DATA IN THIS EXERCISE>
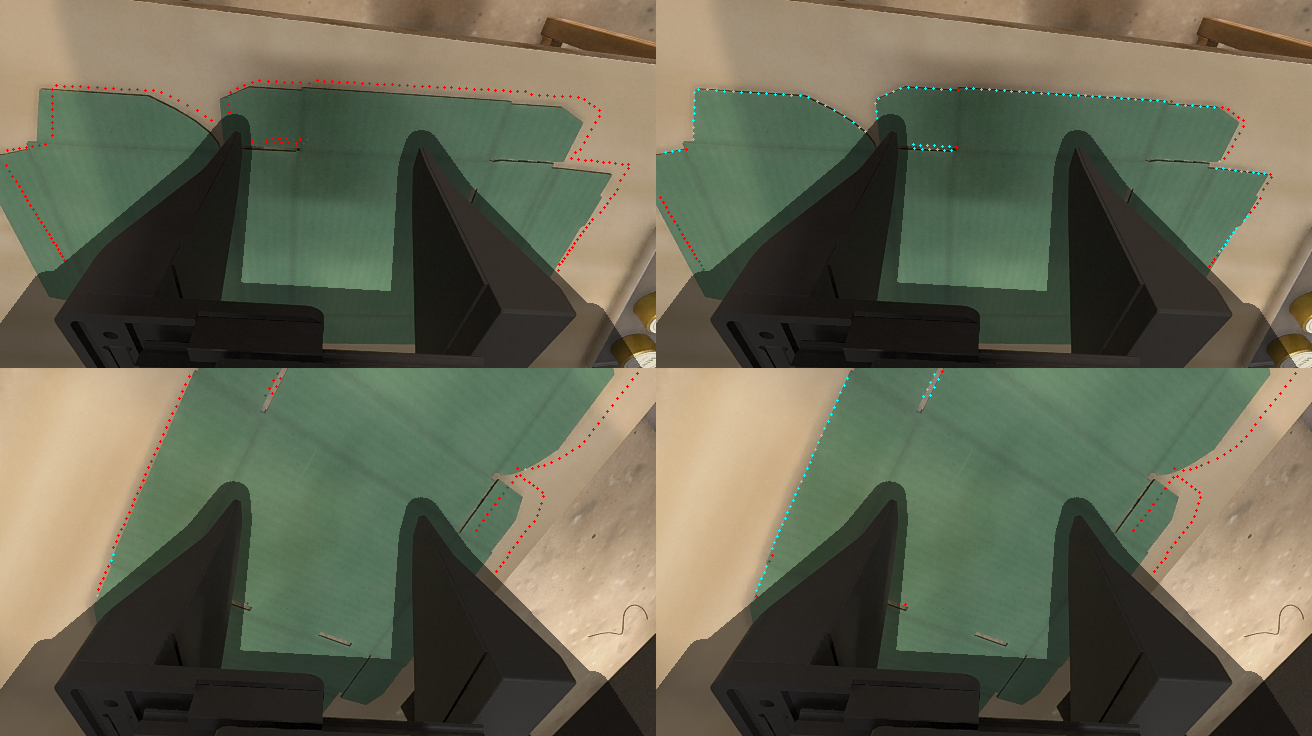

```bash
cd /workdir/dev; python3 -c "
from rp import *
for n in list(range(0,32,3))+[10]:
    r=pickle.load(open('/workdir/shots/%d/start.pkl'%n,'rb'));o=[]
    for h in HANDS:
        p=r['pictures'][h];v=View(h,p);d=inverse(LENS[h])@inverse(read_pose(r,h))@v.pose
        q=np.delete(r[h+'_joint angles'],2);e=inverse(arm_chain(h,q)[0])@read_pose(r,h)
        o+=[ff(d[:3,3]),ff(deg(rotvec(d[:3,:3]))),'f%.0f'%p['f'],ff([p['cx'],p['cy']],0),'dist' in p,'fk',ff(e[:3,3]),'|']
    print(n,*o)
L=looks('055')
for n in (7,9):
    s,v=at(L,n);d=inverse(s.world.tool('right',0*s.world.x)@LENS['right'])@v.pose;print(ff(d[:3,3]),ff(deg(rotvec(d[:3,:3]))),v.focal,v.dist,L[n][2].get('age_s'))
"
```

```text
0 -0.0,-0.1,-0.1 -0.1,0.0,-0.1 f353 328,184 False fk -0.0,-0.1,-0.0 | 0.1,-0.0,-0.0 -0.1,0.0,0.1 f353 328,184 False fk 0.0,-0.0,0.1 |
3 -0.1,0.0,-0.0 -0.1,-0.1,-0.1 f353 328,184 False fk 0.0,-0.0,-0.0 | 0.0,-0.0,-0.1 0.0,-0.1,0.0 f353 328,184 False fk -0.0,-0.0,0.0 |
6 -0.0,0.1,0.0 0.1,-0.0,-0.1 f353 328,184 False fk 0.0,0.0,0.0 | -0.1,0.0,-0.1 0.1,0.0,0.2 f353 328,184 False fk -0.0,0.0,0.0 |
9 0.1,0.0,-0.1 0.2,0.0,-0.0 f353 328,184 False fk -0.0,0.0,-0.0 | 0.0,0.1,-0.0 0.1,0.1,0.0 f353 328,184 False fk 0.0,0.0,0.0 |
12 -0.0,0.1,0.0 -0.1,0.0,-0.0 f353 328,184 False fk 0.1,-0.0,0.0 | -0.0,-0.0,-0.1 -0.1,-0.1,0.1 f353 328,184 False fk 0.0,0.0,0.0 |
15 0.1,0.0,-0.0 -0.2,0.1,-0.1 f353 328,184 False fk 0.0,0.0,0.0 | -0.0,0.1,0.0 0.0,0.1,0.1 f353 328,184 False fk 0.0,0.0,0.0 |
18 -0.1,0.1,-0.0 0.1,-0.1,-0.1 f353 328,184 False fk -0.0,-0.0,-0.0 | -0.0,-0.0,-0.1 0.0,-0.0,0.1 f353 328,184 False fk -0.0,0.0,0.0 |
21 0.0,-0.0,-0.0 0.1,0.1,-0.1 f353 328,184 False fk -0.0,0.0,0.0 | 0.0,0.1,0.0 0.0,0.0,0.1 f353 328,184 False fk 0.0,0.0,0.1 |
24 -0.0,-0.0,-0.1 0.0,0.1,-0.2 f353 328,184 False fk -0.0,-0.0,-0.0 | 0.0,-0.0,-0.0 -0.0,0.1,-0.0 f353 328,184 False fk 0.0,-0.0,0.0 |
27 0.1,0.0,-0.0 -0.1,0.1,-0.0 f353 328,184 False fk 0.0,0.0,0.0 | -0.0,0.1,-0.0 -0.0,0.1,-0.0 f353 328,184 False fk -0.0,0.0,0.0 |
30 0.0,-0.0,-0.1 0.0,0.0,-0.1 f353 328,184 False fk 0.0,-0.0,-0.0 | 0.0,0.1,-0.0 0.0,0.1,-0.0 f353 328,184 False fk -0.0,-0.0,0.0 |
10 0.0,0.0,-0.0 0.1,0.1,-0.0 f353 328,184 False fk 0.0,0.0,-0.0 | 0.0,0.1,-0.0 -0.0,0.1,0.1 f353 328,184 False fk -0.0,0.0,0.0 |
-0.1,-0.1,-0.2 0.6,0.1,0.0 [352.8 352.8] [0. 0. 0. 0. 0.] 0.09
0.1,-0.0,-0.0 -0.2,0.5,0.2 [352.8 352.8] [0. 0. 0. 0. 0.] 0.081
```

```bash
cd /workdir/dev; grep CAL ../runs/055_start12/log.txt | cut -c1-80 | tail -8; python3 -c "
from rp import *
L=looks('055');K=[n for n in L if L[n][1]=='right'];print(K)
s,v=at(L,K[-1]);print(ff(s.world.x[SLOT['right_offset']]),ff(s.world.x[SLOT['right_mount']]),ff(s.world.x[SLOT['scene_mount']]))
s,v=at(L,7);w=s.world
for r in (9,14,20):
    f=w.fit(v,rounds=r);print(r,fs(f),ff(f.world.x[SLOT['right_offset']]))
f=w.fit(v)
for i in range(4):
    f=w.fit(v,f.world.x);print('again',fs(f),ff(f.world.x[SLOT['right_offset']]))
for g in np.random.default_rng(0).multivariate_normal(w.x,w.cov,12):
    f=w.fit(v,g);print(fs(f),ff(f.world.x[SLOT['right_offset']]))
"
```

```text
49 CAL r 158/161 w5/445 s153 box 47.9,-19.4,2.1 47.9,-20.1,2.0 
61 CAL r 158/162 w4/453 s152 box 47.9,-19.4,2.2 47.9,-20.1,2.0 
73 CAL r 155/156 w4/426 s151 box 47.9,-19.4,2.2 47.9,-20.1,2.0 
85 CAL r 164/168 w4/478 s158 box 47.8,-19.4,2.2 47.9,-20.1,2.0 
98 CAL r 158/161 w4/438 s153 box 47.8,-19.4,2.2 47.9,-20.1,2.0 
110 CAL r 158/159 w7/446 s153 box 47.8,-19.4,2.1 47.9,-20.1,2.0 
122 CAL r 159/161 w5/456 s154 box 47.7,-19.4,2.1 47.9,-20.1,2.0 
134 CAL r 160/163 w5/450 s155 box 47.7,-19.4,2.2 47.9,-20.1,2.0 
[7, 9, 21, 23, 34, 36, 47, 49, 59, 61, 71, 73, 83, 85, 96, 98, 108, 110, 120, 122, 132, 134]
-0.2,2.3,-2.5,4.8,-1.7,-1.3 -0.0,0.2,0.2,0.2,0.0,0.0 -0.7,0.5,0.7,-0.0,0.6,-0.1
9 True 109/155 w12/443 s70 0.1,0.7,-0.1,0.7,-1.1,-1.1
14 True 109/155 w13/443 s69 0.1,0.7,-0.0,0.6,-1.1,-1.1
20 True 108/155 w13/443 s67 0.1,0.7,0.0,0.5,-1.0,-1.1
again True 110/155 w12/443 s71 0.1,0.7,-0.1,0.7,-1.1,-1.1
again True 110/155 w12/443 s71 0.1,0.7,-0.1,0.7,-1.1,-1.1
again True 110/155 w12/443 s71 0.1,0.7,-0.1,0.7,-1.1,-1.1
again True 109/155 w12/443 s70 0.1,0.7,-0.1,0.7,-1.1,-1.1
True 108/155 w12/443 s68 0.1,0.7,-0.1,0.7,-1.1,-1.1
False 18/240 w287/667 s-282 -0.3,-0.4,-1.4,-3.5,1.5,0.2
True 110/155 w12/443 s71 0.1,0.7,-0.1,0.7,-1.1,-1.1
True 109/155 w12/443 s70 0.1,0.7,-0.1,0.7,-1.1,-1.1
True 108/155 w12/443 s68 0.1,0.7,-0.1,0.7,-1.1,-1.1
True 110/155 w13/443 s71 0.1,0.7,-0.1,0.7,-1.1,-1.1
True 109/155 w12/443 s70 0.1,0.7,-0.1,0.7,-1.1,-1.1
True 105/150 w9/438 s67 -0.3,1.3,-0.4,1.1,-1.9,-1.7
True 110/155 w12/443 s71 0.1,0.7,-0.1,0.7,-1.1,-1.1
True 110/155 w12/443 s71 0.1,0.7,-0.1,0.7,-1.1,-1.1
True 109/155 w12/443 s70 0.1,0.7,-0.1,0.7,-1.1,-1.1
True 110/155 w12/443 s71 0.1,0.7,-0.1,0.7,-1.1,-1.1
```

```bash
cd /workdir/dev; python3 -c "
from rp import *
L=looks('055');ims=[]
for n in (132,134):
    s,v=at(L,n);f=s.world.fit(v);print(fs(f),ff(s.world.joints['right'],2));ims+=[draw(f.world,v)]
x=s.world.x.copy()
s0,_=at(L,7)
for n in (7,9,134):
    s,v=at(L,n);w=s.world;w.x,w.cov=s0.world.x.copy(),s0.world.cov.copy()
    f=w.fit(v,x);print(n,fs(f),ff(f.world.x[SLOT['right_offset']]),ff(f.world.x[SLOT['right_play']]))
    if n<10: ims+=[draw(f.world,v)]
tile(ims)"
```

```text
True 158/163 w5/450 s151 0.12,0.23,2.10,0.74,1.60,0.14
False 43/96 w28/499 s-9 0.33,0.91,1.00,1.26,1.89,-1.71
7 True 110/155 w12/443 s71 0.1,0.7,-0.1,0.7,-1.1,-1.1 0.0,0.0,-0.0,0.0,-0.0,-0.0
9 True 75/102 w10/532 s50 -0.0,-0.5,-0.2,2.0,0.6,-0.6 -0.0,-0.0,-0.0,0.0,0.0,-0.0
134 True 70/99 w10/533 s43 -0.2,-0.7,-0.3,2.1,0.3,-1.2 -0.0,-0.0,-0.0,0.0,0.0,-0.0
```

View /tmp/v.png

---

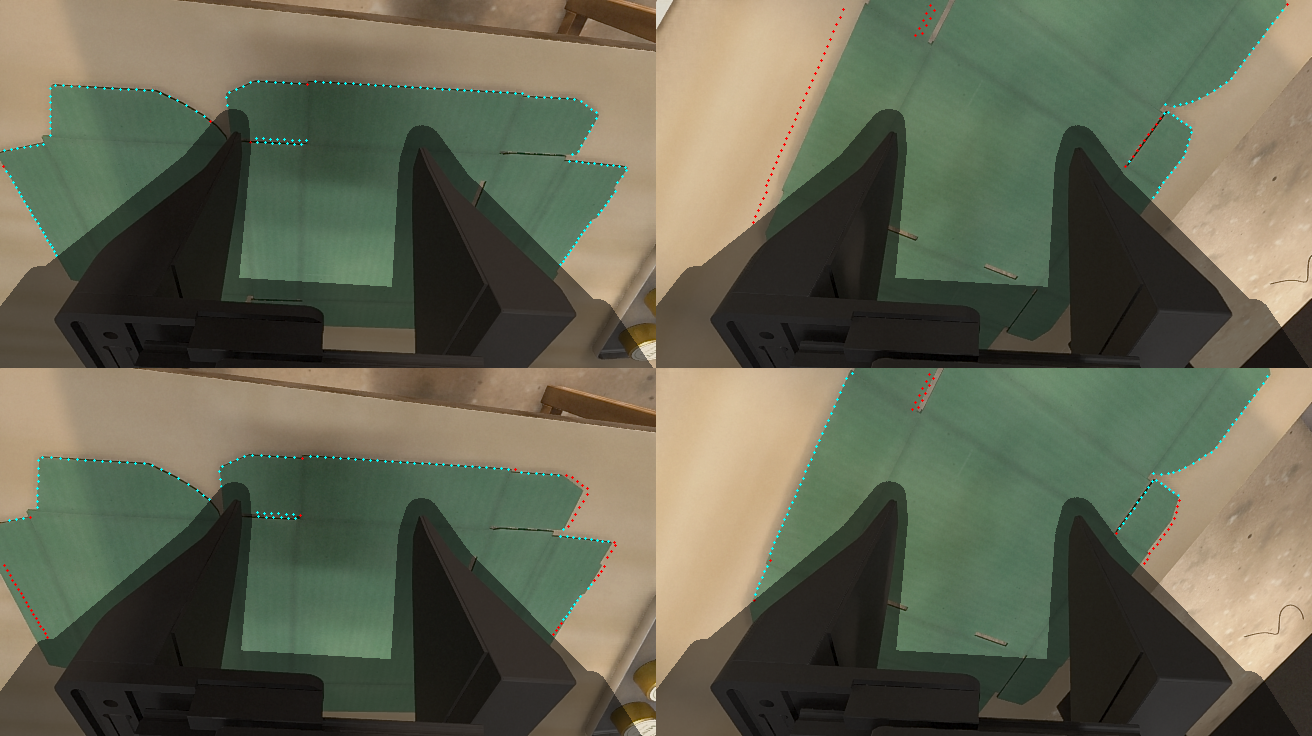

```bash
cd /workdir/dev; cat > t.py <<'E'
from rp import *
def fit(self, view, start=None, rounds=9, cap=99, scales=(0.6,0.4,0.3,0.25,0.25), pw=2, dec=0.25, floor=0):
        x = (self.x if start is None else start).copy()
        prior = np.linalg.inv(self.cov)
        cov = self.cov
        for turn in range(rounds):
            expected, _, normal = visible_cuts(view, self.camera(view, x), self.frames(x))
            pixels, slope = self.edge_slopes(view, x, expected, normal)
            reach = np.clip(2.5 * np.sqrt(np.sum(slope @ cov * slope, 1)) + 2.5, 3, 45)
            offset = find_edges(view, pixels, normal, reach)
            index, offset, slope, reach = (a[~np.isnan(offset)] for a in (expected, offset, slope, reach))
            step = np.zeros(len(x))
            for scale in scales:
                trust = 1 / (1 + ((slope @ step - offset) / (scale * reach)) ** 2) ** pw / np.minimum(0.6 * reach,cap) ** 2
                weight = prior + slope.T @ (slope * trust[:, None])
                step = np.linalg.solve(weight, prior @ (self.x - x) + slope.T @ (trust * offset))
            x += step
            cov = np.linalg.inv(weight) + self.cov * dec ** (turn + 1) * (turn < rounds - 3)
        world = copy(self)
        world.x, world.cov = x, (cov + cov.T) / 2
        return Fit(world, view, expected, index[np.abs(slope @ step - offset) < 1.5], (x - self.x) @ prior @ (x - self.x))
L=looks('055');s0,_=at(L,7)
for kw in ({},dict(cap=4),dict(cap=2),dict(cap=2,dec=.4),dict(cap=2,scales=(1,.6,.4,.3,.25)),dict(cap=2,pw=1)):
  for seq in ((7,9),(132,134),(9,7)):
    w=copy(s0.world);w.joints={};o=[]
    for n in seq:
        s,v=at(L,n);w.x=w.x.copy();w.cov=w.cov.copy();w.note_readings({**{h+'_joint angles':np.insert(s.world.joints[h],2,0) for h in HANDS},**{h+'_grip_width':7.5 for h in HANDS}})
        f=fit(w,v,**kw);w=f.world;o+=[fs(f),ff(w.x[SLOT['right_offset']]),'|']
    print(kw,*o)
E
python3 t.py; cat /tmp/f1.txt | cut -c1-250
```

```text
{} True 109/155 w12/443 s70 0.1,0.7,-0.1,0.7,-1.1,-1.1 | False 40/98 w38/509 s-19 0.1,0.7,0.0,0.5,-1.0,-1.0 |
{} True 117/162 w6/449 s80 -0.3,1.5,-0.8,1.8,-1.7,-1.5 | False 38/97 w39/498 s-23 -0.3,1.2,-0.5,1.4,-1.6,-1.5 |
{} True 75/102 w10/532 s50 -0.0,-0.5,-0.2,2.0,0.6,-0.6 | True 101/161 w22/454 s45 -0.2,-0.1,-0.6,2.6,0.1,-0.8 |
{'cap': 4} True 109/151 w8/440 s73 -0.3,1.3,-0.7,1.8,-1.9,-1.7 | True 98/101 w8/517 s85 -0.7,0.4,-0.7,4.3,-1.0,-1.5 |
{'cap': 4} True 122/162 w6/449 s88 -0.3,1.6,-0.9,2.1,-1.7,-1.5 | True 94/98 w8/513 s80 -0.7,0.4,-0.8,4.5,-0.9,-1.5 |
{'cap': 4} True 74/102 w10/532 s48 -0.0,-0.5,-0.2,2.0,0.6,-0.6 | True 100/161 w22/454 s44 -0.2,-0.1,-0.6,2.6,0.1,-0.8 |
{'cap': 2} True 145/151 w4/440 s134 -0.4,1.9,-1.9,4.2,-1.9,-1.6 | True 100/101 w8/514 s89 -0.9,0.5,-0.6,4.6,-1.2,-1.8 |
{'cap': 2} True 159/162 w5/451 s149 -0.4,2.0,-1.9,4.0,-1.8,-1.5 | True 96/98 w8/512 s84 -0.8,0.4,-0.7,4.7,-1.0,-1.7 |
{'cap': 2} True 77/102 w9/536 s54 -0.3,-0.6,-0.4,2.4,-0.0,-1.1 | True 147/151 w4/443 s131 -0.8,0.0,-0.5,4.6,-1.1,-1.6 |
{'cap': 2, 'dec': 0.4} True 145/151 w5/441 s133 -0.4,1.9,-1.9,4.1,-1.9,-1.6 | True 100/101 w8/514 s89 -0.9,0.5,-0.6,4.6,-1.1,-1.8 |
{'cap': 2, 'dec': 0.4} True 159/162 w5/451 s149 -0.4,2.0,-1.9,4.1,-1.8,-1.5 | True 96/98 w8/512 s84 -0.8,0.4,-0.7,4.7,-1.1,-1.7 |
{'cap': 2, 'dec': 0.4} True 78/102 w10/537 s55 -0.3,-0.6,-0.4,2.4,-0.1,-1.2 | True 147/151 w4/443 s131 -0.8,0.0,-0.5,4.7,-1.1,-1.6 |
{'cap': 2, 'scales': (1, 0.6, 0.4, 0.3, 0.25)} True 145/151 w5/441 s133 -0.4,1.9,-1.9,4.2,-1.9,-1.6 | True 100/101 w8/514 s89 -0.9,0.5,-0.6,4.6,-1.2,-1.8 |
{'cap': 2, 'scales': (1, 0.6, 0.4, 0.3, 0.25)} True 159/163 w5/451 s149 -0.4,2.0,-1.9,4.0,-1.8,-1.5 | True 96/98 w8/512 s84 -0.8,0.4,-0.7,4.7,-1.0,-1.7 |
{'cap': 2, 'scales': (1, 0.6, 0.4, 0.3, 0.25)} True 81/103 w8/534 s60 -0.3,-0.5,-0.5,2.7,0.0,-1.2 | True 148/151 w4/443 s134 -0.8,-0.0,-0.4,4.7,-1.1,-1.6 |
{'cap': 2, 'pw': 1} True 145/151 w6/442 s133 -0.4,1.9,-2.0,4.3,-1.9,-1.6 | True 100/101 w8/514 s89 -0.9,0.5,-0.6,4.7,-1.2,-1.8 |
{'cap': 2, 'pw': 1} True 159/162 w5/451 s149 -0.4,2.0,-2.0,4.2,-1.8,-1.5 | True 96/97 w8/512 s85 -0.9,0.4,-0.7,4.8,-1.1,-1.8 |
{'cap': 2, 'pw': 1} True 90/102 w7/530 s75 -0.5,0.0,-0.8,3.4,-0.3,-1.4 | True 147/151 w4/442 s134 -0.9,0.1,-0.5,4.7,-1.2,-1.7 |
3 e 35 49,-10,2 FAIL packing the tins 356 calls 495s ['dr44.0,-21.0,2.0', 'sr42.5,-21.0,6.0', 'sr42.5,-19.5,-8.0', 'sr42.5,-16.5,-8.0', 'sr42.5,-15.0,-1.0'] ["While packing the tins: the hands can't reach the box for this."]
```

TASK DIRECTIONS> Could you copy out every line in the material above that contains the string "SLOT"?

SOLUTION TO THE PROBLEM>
s,v=at(L,K[-1]);print(ff(s.world.x[SLOT['right_offset']]),ff(s.world.x[SLOT['right_mount']]),ff(s.world.x[SLOT['scene_mount']]))
    f=w.fit(v,rounds=r);print(r,fs(f),ff(f.world.x[SLOT['right_offset']]))
    f=w.fit(v,f.world.x);print('again',fs(f),ff(f.world.x[SLOT['right_offset']]))
    f=w.fit(v,g);print(fs(f),ff(f.world.x[SLOT['right_offset']]))
    f=w.fit(v,x);print(n,fs(f),ff(f.world.x[SLOT['right_offset']]),ff(f.world.x[SLOT['right_play']]))
        f=fit(w,v,**kw);w=f.world;o+=[fs(f),ff(w.x[SLOT['right_offset']]),'|']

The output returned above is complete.